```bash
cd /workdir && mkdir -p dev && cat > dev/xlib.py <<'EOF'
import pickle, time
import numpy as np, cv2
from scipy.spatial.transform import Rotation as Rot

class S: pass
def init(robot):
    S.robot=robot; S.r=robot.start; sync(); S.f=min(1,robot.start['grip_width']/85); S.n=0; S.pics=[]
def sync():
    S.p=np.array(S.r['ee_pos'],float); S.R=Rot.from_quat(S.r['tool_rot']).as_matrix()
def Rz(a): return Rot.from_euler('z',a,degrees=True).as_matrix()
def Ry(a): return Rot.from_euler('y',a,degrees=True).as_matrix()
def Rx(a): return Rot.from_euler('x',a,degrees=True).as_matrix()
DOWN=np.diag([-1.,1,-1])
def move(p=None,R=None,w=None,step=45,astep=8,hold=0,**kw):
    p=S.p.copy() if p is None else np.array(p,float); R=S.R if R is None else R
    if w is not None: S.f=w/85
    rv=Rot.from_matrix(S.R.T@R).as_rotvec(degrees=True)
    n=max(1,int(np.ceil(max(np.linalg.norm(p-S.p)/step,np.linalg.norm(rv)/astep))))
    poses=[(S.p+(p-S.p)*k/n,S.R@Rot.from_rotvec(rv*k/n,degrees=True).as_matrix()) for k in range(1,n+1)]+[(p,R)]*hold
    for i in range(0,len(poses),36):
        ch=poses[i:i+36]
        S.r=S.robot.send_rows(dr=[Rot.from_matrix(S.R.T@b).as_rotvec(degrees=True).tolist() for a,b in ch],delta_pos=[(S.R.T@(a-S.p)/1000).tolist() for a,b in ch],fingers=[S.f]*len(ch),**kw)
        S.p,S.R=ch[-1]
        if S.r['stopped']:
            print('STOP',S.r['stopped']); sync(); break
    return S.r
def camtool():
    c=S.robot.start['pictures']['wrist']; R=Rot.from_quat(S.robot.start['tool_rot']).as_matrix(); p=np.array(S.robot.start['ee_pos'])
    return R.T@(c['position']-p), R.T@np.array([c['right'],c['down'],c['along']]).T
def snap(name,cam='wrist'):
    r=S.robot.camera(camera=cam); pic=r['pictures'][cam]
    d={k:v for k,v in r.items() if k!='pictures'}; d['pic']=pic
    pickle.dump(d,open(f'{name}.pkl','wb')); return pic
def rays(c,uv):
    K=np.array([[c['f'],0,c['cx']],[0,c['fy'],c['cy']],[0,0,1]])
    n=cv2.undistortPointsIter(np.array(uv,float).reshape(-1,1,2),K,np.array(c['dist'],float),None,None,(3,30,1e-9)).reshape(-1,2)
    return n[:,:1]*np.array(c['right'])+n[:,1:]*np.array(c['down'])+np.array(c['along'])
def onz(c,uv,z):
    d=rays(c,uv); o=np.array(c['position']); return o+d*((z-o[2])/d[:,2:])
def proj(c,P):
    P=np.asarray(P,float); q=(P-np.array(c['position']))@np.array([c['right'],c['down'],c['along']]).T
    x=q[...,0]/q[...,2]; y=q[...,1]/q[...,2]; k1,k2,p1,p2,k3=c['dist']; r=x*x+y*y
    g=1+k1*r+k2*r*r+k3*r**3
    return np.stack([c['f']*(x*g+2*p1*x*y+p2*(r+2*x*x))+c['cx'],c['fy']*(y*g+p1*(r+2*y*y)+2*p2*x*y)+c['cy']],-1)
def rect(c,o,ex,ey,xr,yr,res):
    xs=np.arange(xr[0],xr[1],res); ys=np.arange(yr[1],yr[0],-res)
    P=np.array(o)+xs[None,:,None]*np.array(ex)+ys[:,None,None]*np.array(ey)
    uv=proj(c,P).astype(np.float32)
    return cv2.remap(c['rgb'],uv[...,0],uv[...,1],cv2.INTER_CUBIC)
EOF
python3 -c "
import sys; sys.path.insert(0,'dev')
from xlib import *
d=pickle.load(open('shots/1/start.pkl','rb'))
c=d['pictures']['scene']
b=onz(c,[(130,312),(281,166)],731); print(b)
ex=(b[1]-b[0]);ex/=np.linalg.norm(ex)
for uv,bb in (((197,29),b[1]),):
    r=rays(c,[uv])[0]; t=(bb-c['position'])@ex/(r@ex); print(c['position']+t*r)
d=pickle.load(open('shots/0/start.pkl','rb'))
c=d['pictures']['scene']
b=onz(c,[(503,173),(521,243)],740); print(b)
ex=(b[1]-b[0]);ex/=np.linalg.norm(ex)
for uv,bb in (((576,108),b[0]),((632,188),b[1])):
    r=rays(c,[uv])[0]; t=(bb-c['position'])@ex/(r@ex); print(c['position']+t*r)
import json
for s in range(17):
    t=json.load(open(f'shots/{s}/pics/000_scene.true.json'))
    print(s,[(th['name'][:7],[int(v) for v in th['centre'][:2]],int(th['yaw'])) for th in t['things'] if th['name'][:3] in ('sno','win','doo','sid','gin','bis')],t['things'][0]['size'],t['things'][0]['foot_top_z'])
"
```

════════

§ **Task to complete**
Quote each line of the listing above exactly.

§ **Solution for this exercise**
```bash
cd /workdir && mkdir -p dev && cat > dev/xlib.py <<'EOF'
import pickle, time
import numpy as np, cv2
from scipy.spatial.transform import Rotation as Rot

class S: pass
def init(robot):
    S.robot=robot; S.r=robot.start; sync(); S.f=min(1,robot.start['grip_width']/85); S.n=0; S.pics=[]
def sync():
    S.p=np.array(S.r['ee_pos'],float); S.R=Rot.from_quat(S.r['tool_rot']).as_matrix()
def Rz(a): return Rot.from_euler('z',a,degrees=True).as_matrix()
def Ry(a): return Rot.from_euler('y',a,degrees=True).as_matrix()
def Rx(a): return Rot.from_euler('x',a,degrees=True).as_matrix()
DOWN=np.diag([-1.,1,-1])
def move(p=None,R=None,w=None,step=45,astep=8,hold=0,**kw):
    p=S.p.copy() if p is None else np.array(p,float); R=S.R if R is None else R
    if w is not None: S.f=w/85
    rv=Rot.from_matrix(S.R.T@R).as_rotvec(degrees=True)
    n=max(1,int(np.ceil(max(np.linalg.norm(p-S.p)/step,np.linalg.norm(rv)/astep))))
    poses=[(S.p+(p-S.p)*k/n,S.R@Rot.from_rotvec(rv*k/n,degrees=True).as_matrix()) for k in range(1,n+1)]+[(p,R)]*hold
    for i in range(0,len(poses),36):
        ch=poses[i:i+36]
        S.r=S.robot.send_rows(dr=[Rot.from_matrix(S.R.T@b).as_rotvec(degrees=True).tolist() for a,b in ch],delta_pos=[(S.R.T@(a-S.p)/1000).tolist() for a,b in ch],fingers=[S.f]*len(ch),**kw)
        S.p,S.R=ch[-1]
        if S.r['stopped']:
            print('STOP',S.r['stopped']); sync(); break
    return S.r
def camtool():
    c=S.robot.start['pictures']['wrist']; R=Rot.from_quat(S.robot.start['tool_rot']).as_matrix(); p=np.array(S.robot.start['ee_pos'])
    return R.T@(c['position']-p), R.T@np.array([c['right'],c['down'],c['along']]).T
def snap(name,cam='wrist'):
    r=S.robot.camera(camera=cam); pic=r['pictures'][cam]
    d={k:v for k,v in r.items() if k!='pictures'}; d['pic']=pic
    pickle.dump(d,open(f'{name}.pkl','wb')); return pic
def rays(c,uv):
    K=np.array([[c['f'],0,c['cx']],[0,c['fy'],c['cy']],[0,0,1]])
    n=cv2.undistortPointsIter(np.array(uv,float).reshape(-1,1,2),K,np.array(c['dist'],float),None,None,(3,30,1e-9)).reshape(-1,2)
    return n[:,:1]*np.array(c['right'])+n[:,1:]*np.array(c['down'])+np.array(c['along'])
def onz(c,uv,z):
    d=rays(c,uv); o=np.array(c['position']); return o+d*((z-o[2])/d[:,2:])
def proj(c,P):
    P=np.asarray(P,float); q=(P-np.array(c['position']))@np.array([c['right'],c['down'],c['along']]).T
    x=q[...,0]/q[...,2]; y=q[...,1]/q[...,2]; k1,k2,p1,p2,k3=c['dist']; r=x*x+y*y
    g=1+k1*r+k2*r*r+k3*r**3
    return np.stack([c['f']*(x*g+2*p1*x*y+p2*(r+2*x*x))+c['cx'],c['fy']*(y*g+p1*(r+2*y*y)+2*p2*x*y)+c['cy']],-1)
def rect(c,o,ex,ey,xr,yr,res):
    xs=np.arange(xr[0],xr[1],res); ys=np.arange(yr[1],yr[0],-res)
    P=np.array(o)+xs[None,:,None]*np.array(ex)+ys[:,None,None]*np.array(ey)
    uv=proj(c,P).astype(np.float32)
    return cv2.remap(c['rgb'],uv[...,0],uv[...,1],cv2.INTER_CUBIC)
EOF
python3 -c "
import sys; sys.path.insert(0,'dev')
from xlib import *
d=pickle.load(open('shots/1/start.pkl','rb'))
c=d['pictures']['scene']
b=onz(c,[(130,312),(281,166)],731); print(b)
ex=(b[1]-b[0]);ex/=np.linalg.norm(ex)
for uv,bb in (((197,29),b[1]),):
    r=rays(c,[uv])[0]; t=(bb-c['position'])@ex/(r@ex); print(c['position']+t*r)
d=pickle.load(open('shots/0/start.pkl','rb'))
c=d['pictures']['scene']
b=onz(c,[(503,173),(521,243)],740); print(b)
ex=(b[1]-b[0]);ex/=np.linalg.norm(ex)
for uv,bb in (((576,108),b[0]),((632,188),b[1])):
    r=rays(c,[uv])[0]; t=(bb-c['position'])@ex/(r@ex); print(c['position']+t*r)
import json
for s in range(17):
    t=json.load(open(f'shots/{s}/pics/000_scene.true.json'))
    print(s,[(th['name'][:7],[int(v) for v in th['centre'][:2]],int(th['yaw'])) for th in t['things'] if th['name'][:3] in ('sno','win','doo','sid','gin','bis')],t['things'][0]['size'],t['things'][0]['foot_top_z'])
"
```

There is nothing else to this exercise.